Mis primeros tragos mozos procedieron de un vaso popular, escondido en la oscuridad de una bodega, alimentado por las arañas de la cueva y enjuagado con el zumo de vid que resbaló sobre mis labios desde bien entrada la adolescencia.
Era el vaso, o los vasos, de alguna de las bodegas de los pueblos zamoranos de los valles de Benavente, en los que beber era religión y hacerlo con la rebeldía del que sabe que es cosa de mayores, todo un arte.
El vaso era el vaso de todos los que peregrinaban desde el casco urbano hasta las bodegas de las afueras para extraer de la cuba el vino del almuerzo. Quien más, quien menos, tenía su bodega, equipada con ese vaso preparado para el trago de vino en compañía del propietario, quien hacía el mayor gesto de generosidad al cederlo y recogía la satisfacción de a quien invitaba desde la campechanía de lo habitual y con la garantía de que el invitado degustaba algo que pocas veces tenía a su alcance el resto del año.

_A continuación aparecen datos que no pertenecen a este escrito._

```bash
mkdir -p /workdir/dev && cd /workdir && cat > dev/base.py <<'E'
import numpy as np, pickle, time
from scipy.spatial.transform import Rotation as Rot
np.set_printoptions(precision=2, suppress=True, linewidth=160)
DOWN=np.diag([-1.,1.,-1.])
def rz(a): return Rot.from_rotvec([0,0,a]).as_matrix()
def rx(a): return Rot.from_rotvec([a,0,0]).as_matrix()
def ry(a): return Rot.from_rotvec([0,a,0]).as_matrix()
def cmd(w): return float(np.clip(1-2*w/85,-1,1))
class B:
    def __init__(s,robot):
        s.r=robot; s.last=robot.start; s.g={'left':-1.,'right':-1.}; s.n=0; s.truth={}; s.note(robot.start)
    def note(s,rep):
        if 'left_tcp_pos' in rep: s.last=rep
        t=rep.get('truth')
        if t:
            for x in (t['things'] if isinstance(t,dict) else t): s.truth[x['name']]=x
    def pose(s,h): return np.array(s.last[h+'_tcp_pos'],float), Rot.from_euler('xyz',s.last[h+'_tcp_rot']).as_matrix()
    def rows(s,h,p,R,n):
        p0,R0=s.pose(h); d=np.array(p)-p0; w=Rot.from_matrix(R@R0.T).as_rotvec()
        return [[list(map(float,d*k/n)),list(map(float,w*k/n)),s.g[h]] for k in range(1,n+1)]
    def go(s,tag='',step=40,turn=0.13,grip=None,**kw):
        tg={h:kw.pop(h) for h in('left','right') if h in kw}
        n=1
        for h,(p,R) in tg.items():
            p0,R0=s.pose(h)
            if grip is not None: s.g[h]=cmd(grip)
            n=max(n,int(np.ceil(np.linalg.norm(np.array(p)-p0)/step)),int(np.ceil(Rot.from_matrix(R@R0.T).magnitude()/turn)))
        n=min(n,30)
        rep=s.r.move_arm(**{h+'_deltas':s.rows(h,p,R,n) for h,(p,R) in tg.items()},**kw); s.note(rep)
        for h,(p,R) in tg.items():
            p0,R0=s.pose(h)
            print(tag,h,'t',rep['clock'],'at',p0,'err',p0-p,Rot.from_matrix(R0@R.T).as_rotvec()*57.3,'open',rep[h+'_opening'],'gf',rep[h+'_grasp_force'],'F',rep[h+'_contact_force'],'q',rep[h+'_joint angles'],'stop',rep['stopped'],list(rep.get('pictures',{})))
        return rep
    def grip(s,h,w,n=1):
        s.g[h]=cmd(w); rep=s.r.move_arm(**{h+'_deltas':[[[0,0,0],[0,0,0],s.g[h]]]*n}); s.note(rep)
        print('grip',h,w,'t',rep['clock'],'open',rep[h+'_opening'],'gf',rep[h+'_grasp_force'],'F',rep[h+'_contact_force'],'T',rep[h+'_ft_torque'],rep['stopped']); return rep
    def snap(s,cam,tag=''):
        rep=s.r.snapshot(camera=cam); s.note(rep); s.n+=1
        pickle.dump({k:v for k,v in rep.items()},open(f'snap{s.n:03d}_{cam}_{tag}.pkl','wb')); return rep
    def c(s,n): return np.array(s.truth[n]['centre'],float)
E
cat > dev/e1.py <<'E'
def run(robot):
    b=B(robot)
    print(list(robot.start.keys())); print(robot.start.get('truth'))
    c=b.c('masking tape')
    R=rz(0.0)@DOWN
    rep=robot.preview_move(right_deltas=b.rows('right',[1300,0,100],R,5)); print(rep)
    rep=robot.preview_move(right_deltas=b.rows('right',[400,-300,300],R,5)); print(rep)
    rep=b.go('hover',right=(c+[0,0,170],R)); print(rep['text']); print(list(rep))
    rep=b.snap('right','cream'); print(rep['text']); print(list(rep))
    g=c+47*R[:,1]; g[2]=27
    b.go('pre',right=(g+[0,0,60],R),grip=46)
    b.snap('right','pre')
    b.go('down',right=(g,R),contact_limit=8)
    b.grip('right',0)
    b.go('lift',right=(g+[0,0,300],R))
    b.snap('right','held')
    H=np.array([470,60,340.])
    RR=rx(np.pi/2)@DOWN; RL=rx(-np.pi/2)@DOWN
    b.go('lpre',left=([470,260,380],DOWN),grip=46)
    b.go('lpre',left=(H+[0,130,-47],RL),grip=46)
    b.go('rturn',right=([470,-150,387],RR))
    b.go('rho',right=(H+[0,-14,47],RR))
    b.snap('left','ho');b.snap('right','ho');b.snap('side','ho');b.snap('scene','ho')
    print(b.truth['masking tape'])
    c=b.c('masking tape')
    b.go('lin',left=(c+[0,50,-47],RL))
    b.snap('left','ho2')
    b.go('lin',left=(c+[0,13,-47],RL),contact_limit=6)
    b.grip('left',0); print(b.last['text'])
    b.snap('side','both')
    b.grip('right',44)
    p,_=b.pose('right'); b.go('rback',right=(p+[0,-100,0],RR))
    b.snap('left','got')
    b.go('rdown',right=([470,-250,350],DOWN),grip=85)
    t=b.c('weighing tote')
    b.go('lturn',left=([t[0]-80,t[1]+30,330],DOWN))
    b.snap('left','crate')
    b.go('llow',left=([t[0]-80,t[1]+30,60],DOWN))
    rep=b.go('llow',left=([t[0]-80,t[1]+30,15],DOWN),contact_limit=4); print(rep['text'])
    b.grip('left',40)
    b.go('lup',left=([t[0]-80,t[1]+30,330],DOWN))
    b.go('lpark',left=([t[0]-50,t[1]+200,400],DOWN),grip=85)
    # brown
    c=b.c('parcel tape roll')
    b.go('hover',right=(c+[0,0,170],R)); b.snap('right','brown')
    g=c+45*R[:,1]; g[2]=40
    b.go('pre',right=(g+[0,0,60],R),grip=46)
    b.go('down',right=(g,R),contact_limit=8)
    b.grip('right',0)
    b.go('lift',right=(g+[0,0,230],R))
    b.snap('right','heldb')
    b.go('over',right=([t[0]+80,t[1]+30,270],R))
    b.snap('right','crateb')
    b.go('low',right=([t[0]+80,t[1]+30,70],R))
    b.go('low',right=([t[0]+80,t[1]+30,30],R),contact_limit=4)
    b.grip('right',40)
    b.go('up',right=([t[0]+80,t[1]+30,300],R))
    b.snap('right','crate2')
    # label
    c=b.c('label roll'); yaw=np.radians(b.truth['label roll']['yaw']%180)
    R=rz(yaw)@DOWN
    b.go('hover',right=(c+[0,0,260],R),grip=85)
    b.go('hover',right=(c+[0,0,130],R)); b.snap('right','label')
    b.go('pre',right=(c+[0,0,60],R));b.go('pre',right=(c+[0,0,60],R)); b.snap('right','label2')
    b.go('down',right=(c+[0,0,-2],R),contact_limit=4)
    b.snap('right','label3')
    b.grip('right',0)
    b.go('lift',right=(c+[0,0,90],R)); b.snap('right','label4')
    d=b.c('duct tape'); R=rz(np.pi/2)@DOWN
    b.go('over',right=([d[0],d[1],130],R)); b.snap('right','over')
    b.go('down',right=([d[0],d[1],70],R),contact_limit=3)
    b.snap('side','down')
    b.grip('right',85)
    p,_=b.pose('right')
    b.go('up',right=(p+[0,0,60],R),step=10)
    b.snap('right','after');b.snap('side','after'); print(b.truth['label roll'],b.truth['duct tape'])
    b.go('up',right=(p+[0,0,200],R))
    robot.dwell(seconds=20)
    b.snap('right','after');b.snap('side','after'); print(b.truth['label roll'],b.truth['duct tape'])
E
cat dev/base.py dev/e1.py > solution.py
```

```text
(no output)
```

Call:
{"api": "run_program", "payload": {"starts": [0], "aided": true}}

Nadie decía que le daba asco, ni repelús. Ni, por supuesto, nadie negaba el trago de la caballerosidad, ni los más pijos capitalinos, ni las señoras más escrupulosas, ni los señores más exquisitos. El vaso era el vaso y si lo agradecías con alguna alabanza referida a las virtudes del caldo o a la bondad de la temperatura que lo cobijaba en aquellas cuevas cavadas bajo tierra, lo fácil era que el anfitrión prolongara su estancia en la bodega para deleitarte con alguna lata de mejillones en escabeche o con alguna bolsa de aceitunas de anchoa. De propina, el moje o caldito de las conservas, cuya prioridad para la degustación recaía también en el invitado.
El vaso de la bodega, un rito de marcada tradición que no ha entendido de enfermedades, más allá de la del quite del saber estar y de la del vino a granel al gusto del que nunca bebe o de quien valora la campechanía por encima de la apariencia.